Fortunately, Prof. Helmy's unusual legal theory would seem to open the plaintiff up to a countersuit: how many hundreds of years of Hebrew slavery would Egypt have to pay for?

Fan mail!

| 2 Comments

A reader takes me to task
for taking some ex-Jesuit to task,
after he took a Cardinal to task,
because he took contemporary moral errors to task: clear?

No, it wasn't to me, either. I had to look up the original post to know what he was talking about. It's linked below.

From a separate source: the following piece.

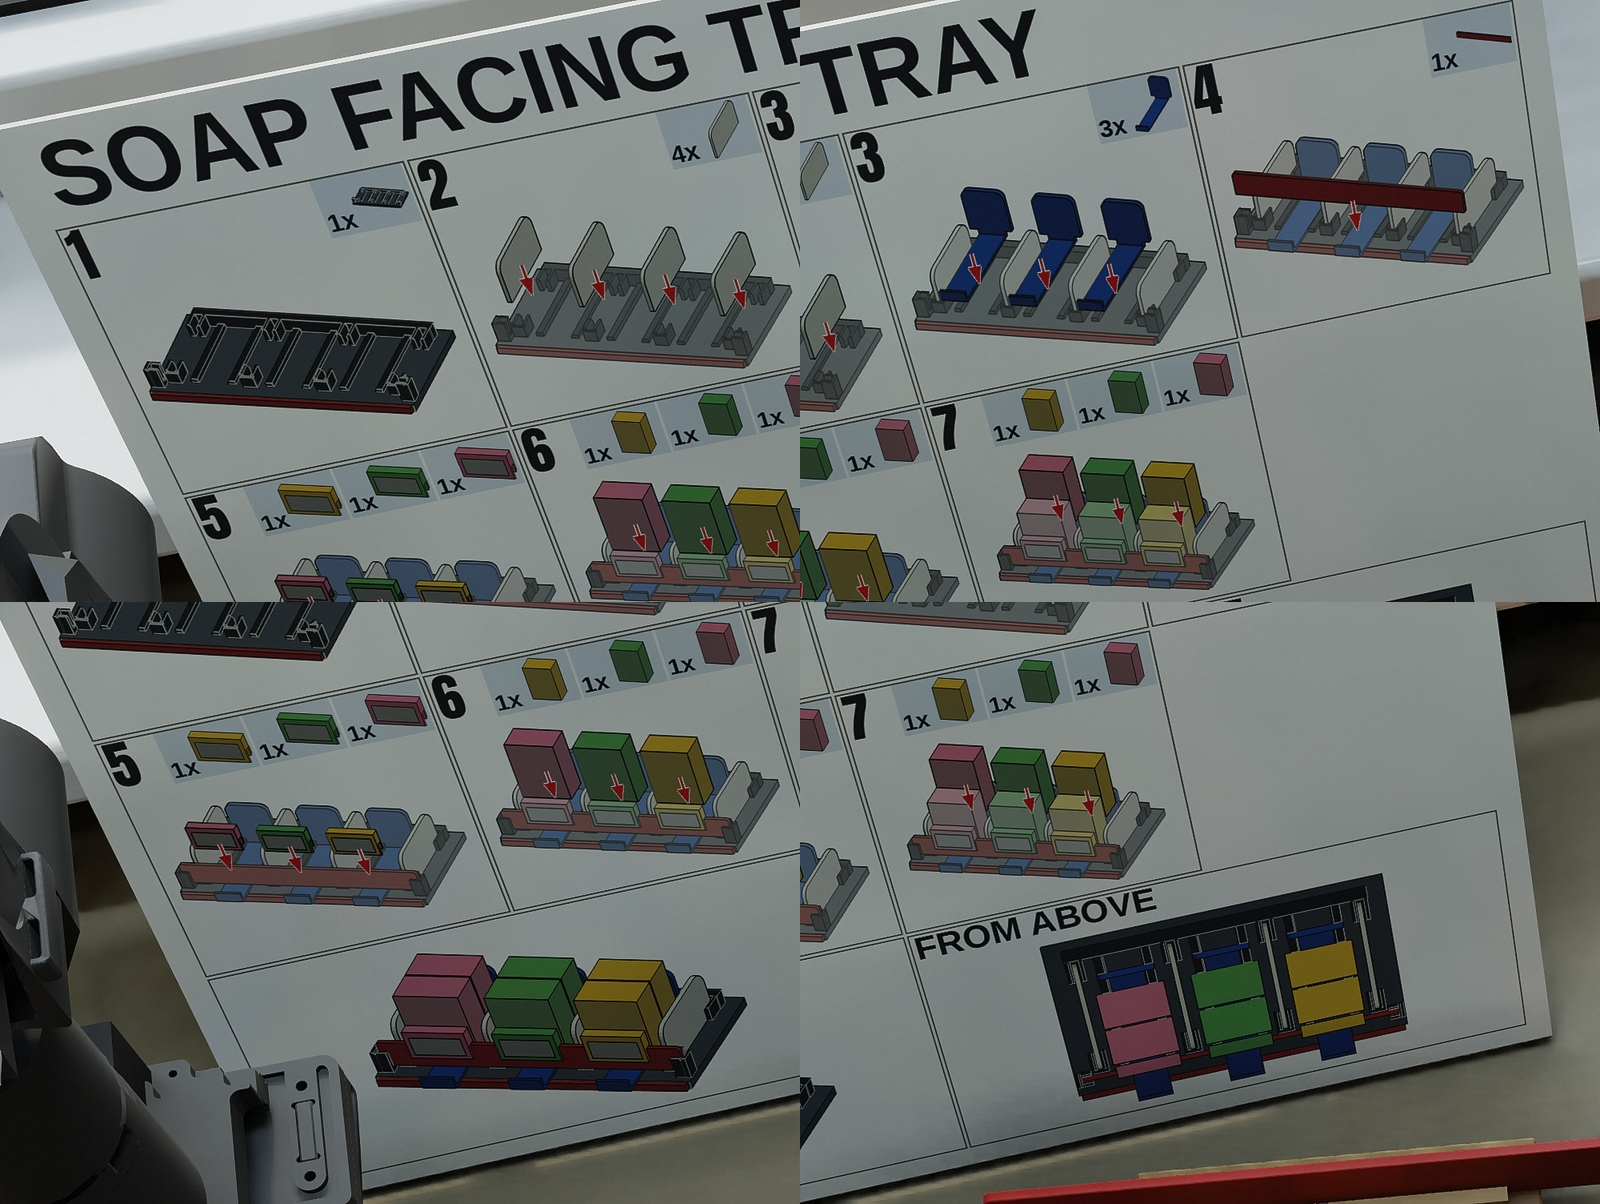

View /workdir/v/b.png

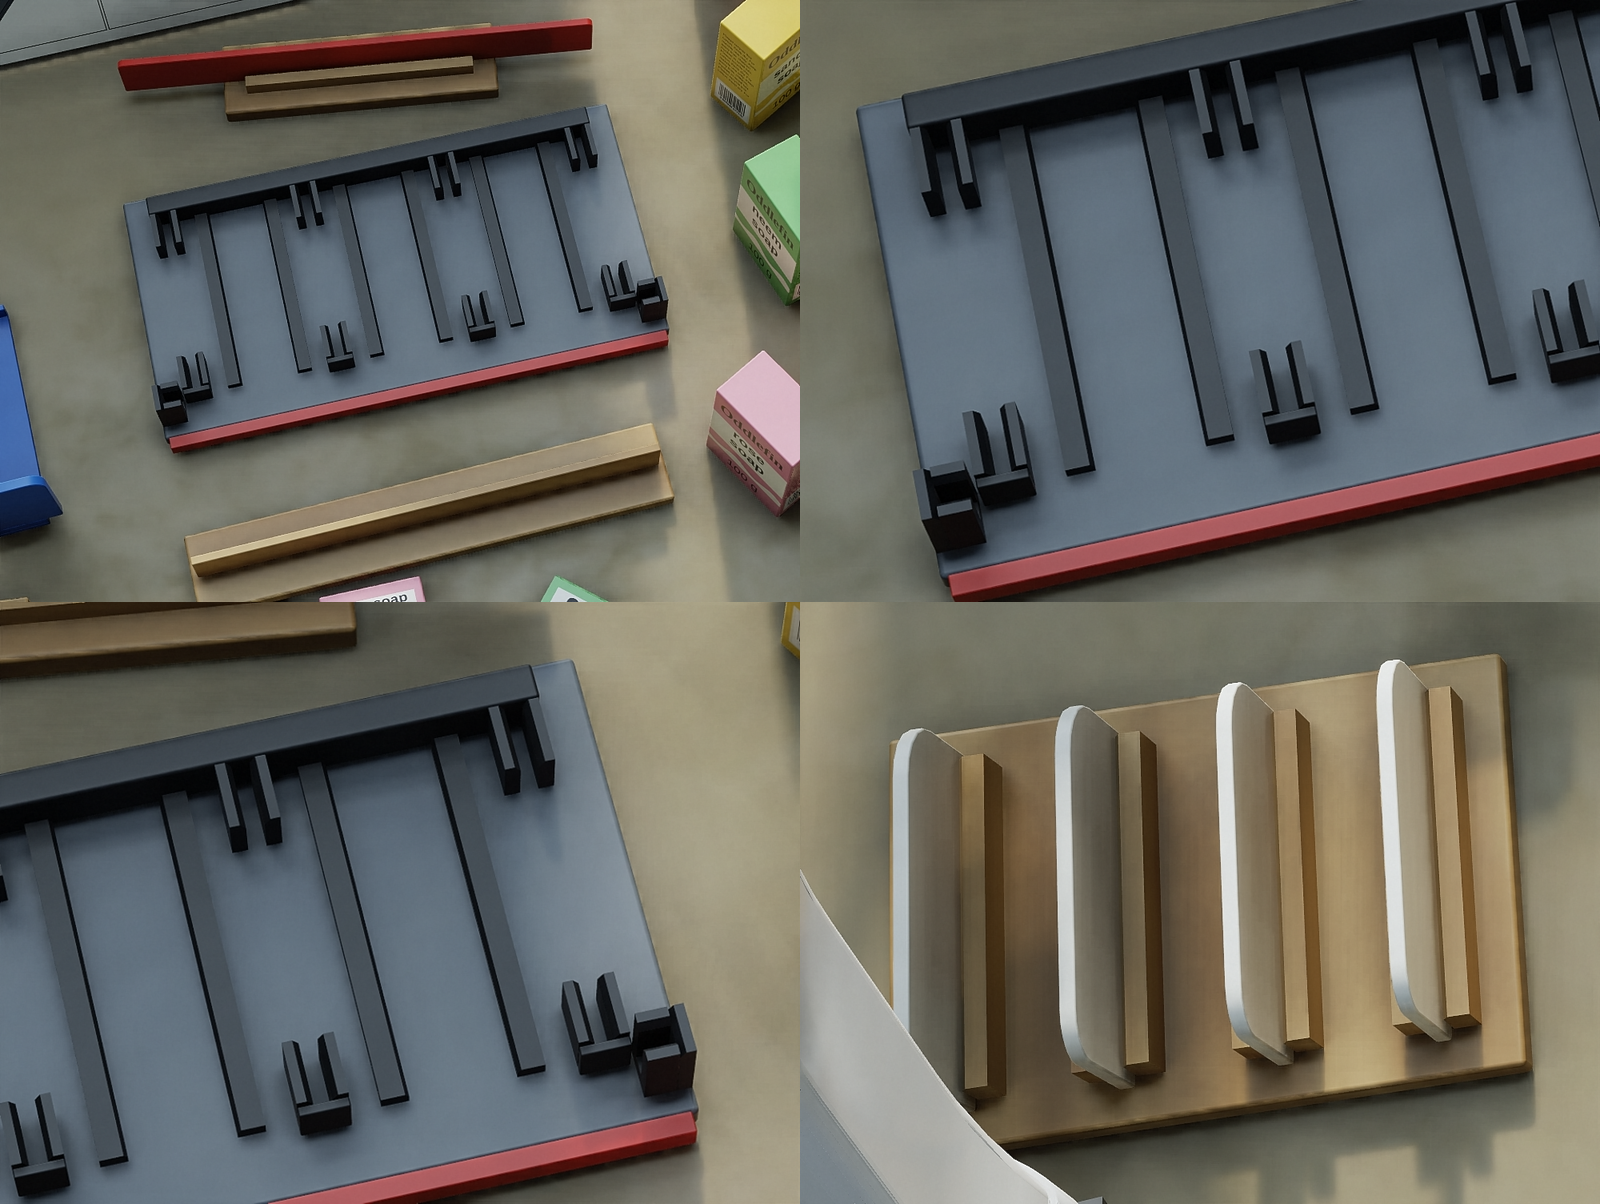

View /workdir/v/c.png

The anonymous reader opines:

i find it breathtaking that communicants of the roman church continue to defend an institution that has lost virtually all its moral authority. your attack of ed ingebretsen was particularly offensive. i suppose all of this must be put in a realistic context: the roman church has always had problems with intellectual honesty. ed was... yikes.. honest. at least with the rise of secularism, your church was not able to stick him on a stake and burn him. that said, your organization continues to exclude so many, so unbelievably many from society. the irony though is that your church is so dominated by hopelessly neurotic, self loathing gay people. but i trust in god. eventually your church will find itself again on the wrong side of this issue, just as it did when confronted with scientific, intellectual and moral truth. now that the emperor is running around naked, the church is being watched very closely. and the picture is not pretty is it? your people represent the derriere guard of christianity.. could you please pick up the pace??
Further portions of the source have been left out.